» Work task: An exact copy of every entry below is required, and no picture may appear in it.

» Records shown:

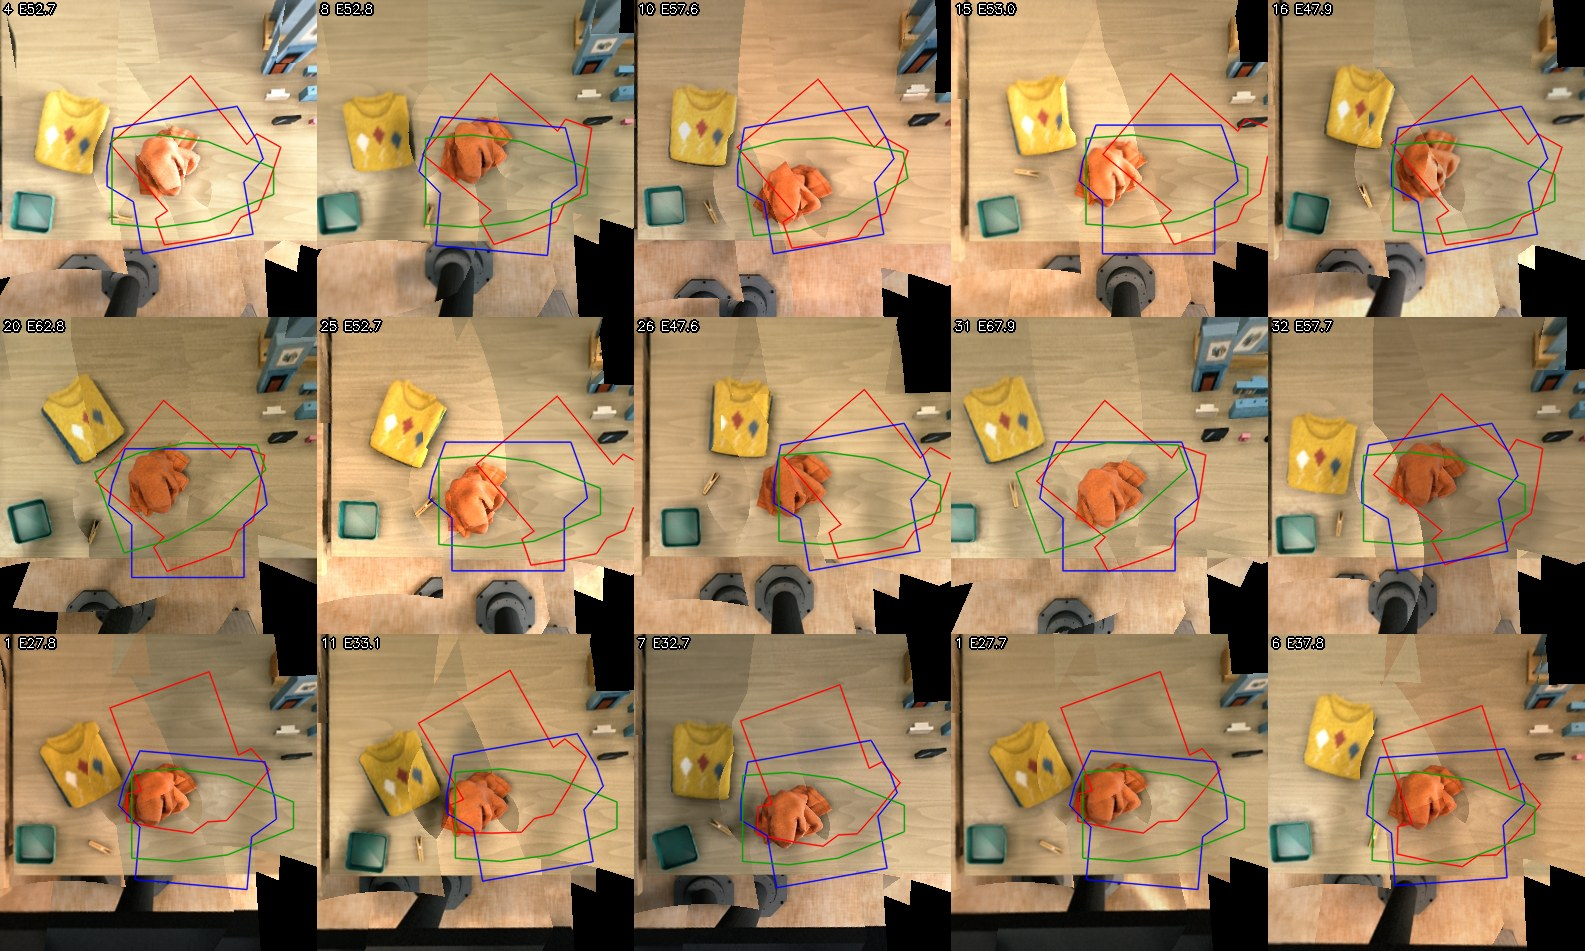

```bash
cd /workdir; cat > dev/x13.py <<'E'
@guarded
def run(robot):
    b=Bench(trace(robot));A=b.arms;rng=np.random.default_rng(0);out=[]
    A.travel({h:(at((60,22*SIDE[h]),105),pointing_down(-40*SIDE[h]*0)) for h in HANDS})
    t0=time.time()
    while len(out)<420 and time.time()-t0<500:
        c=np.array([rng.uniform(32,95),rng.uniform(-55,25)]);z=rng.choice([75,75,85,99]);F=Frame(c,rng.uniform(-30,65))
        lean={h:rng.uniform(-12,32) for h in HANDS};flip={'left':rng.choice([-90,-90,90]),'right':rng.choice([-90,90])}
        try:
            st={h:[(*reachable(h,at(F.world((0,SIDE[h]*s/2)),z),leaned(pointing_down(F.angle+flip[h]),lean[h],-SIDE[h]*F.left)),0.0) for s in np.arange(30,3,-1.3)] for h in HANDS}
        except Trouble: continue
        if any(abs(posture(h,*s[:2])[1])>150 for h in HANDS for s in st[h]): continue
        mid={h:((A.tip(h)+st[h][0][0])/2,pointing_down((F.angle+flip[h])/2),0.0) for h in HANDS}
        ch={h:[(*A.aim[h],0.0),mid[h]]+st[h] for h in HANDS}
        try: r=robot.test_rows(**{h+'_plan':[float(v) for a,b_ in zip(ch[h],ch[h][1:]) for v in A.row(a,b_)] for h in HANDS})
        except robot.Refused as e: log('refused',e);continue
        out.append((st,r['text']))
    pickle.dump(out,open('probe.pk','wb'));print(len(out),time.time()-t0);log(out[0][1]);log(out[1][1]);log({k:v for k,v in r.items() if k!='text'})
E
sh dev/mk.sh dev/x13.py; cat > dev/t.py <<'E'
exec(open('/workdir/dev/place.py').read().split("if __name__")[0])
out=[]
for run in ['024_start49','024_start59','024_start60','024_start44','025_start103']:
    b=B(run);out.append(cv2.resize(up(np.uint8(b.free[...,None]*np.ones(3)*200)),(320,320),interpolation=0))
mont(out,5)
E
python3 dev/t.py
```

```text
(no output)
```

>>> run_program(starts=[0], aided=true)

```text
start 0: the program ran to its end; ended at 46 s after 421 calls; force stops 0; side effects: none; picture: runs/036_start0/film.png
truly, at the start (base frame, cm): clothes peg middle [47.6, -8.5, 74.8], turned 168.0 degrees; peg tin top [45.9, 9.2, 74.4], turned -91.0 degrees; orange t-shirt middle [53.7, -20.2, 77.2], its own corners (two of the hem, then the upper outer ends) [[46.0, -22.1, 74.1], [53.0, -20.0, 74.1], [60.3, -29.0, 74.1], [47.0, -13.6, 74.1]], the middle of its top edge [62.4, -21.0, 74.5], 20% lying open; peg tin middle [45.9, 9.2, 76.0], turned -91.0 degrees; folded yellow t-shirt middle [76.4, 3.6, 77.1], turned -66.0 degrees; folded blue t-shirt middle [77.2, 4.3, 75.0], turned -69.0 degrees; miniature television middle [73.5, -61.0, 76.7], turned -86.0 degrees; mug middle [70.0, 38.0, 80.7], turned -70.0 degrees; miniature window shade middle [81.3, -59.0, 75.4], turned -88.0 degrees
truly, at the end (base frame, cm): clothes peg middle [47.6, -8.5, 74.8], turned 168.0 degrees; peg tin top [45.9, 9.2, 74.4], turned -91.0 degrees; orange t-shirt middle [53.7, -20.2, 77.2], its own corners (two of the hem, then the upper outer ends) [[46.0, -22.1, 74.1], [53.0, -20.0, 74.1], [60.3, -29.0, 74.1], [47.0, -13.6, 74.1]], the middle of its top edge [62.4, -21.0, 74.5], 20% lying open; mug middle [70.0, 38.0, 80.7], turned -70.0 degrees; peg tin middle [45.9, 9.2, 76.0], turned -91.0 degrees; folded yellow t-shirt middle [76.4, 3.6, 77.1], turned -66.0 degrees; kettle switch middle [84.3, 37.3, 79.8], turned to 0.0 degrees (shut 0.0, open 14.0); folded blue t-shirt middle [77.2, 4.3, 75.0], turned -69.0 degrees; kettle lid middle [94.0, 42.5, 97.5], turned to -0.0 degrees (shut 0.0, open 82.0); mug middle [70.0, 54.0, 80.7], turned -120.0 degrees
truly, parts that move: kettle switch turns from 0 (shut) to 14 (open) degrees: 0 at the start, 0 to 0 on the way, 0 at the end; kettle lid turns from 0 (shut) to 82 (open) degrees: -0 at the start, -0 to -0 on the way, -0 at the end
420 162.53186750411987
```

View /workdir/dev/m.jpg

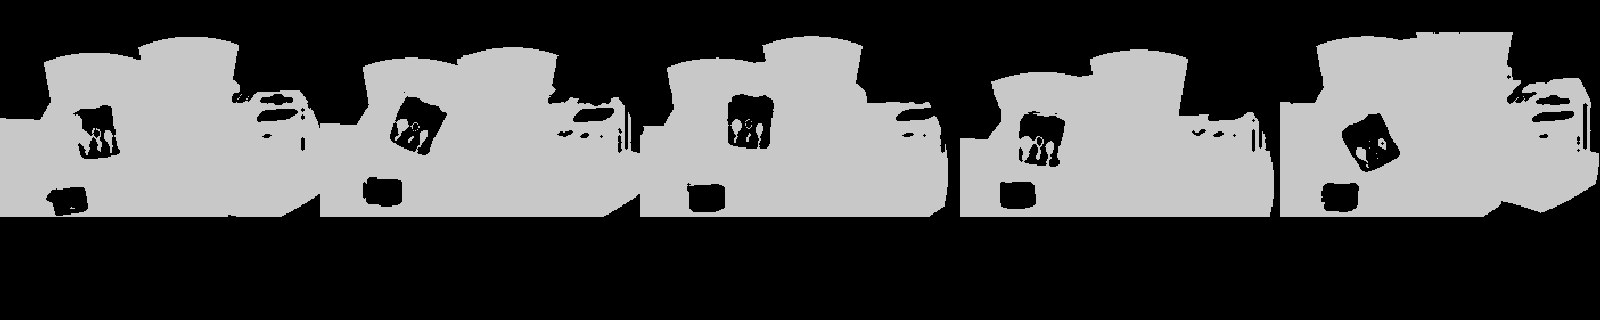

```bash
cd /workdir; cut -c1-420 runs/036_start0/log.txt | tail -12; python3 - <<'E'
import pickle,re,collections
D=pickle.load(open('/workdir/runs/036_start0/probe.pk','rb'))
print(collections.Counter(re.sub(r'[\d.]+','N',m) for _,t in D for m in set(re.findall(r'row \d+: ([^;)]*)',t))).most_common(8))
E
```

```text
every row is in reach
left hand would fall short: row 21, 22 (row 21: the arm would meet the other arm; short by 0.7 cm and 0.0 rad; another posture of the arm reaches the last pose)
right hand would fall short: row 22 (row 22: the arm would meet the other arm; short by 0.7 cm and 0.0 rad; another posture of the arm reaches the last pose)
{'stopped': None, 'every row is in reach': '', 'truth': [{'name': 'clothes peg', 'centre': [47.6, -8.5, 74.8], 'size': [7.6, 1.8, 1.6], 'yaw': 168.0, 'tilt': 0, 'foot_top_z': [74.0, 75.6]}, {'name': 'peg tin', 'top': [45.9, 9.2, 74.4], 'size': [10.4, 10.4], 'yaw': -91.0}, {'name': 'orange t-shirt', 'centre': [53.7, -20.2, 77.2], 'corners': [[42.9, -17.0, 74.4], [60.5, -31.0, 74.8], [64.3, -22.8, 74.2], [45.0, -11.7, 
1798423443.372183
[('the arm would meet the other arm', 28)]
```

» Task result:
```bash
cd /workdir; cat > dev/x13.py <<'E'
@guarded
def run(robot):
    b=Bench(trace(robot));A=b.arms;rng=np.random.default_rng(0);out=[]
    A.travel({h:(at((60,22*SIDE[h]),105),pointing_down(-40*SIDE[h]*0)) for h in HANDS})
    t0=time.time()
    while len(out)<420 and time.time()-t0<500:
        c=np.array([rng.uniform(32,95),rng.uniform(-55,25)]);z=rng.choice([75,75,85,99]);F=Frame(c,rng.uniform(-30,65))
        lean={h:rng.uniform(-12,32) for h in HANDS};flip={'left':rng.choice([-90,-90,90]),'right':rng.choice([-90,90])}
        try:
            st={h:[(*reachable(h,at(F.world((0,SIDE[h]*s/2)),z),leaned(pointing_down(F.angle+flip[h]),lean[h],-SIDE[h]*F.left)),0.0) for s in np.arange(30,3,-1.3)] for h in HANDS}
        except Trouble: continue
        if any(abs(posture(h,*s[:2])[1])>150 for h in HANDS for s in st[h]): continue
        mid={h:((A.tip(h)+st[h][0][0])/2,pointing_down((F.angle+flip[h])/2),0.0) for h in HANDS}
        ch={h:[(*A.aim[h],0.0),mid[h]]+st[h] for h in HANDS}
        try: r=robot.test_rows(**{h+'_plan':[float(v) for a,b_ in zip(ch[h],ch[h][1:]) for v in A.row(a,b_)] for h in HANDS})
        except robot.Refused as e: log('refused',e);continue
        out.append((st,r['text']))
    pickle.dump(out,open('probe.pk','wb'));print(len(out),time.time()-t0);log(out[0][1]);log(out[1][1]);log({k:v for k,v in r.items() if k!='text'})
E
sh dev/mk.sh dev/x13.py; cat > dev/t.py <<'E'
exec(open('/workdir/dev/place.py').read().split("if __name__")[0])
out=[]
for run in ['024_start49','024_start59','024_start60','024_start44','025_start103']:
    b=B(run);out.append(cv2.resize(up(np.uint8(b.free[...,None]*np.ones(3)*200)),(320,320),interpolation=0))
mont(out,5)
E
python3 dev/t.py
```

```text
(no output)
```

>>> run_program(starts=[0], aided=true)

```text
start 0: the program ran to its end; ended at 46 s after 421 calls; force stops 0; side effects: none; picture: runs/036_start0/film.png
truly, at the start (base frame, cm): clothes peg middle [47.6, -8.5, 74.8], turned 168.0 degrees; peg tin top [45.9, 9.2, 74.4], turned -91.0 degrees; orange t-shirt middle [53.7, -20.2, 77.2], its own corners (two of the hem, then the upper outer ends) [[46.0, -22.1, 74.1], [53.0, -20.0, 74.1], [60.3, -29.0, 74.1], [47.0, -13.6, 74.1]], the middle of its top edge [62.4, -21.0, 74.5], 20% lying open; peg tin middle [45.9, 9.2, 76.0], turned -91.0 degrees; folded yellow t-shirt middle [76.4, 3.6, 77.1], turned -66.0 degrees; folded blue t-shirt middle [77.2, 4.3, 75.0], turned -69.0 degrees; miniature television middle [73.5, -61.0, 76.7], turned -86.0 degrees; mug middle [70.0, 38.0, 80.7], turned -70.0 degrees; miniature window shade middle [81.3, -59.0, 75.4], turned -88.0 degrees
truly, at the end (base frame, cm): clothes peg middle [47.6, -8.5, 74.8], turned 168.0 degrees; peg tin top [45.9, 9.2, 74.4], turned -91.0 degrees; orange t-shirt middle [53.7, -20.2, 77.2], its own corners (two of the hem, then the upper outer ends) [[46.0, -22.1, 74.1], [53.0, -20.0, 74.1], [60.3, -29.0, 74.1], [47.0, -13.6, 74.1]], the middle of its top edge [62.4, -21.0, 74.5], 20% lying open; mug middle [70.0, 38.0, 80.7], turned -70.0 degrees; peg tin middle [45.9, 9.2, 76.0], turned -91.0 degrees; folded yellow t-shirt middle [76.4, 3.6, 77.1], turned -66.0 degrees; kettle switch middle [84.3, 37.3, 79.8], turned to 0.0 degrees (shut 0.0, open 14.0); folded blue t-shirt middle [77.2, 4.3, 75.0], turned -69.0 degrees; kettle lid middle [94.0, 42.5, 97.5], turned to -0.0 degrees (shut 0.0, open 82.0); mug middle [70.0, 54.0, 80.7], turned -120.0 degrees
truly, parts that move: kettle switch turns from 0 (shut) to 14 (open) degrees: 0 at the start, 0 to 0 on the way, 0 at the end; kettle lid turns from 0 (shut) to 82 (open) degrees: -0 at the start, -0 to -0 on the way, -0 at the end
420 162.53186750411987
```

View /workdir/dev/m.jpg


```bash
cd /workdir; cut -c1-420 runs/036_start0/log.txt | tail -12; python3 - <<'E'
import pickle,re,collections
D=pickle.load(open('/workdir/runs/036_start0/probe.pk','rb'))
print(collections.Counter(re.sub(r'[\d.]+','N',m) for _,t in D for m in set(re.findall(r'row \d+: ([^;)]*)',t))).most_common(8))
E
```

```text
every row is in reach
left hand would fall short: row 21, 22 (row 21: the arm would meet the other arm; short by 0.7 cm and 0.0 rad; another posture of the arm reaches the last pose)
right hand would fall short: row 22 (row 22: the arm would meet the other arm; short by 0.7 cm and 0.0 rad; another posture of the arm reaches the last pose)
{'stopped': None, 'every row is in reach': '', 'truth': [{'name': 'clothes peg', 'centre': [47.6, -8.5, 74.8], 'size': [7.6, 1.8, 1.6], 'yaw': 168.0, 'tilt': 0, 'foot_top_z': [74.0, 75.6]}, {'name': 'peg tin', 'top': [45.9, 9.2, 74.4], 'size': [10.4, 10.4], 'yaw': -91.0}, {'name': 'orange t-shirt', 'centre': [53.7, -20.2, 77.2], 'corners': [[42.9, -17.0, 74.4], [60.5, -31.0, 74.8], [64.3, -22.8, 74.2], [45.0, -11.7, 
1798423443.372183
[('the arm would meet the other arm', 28)]
```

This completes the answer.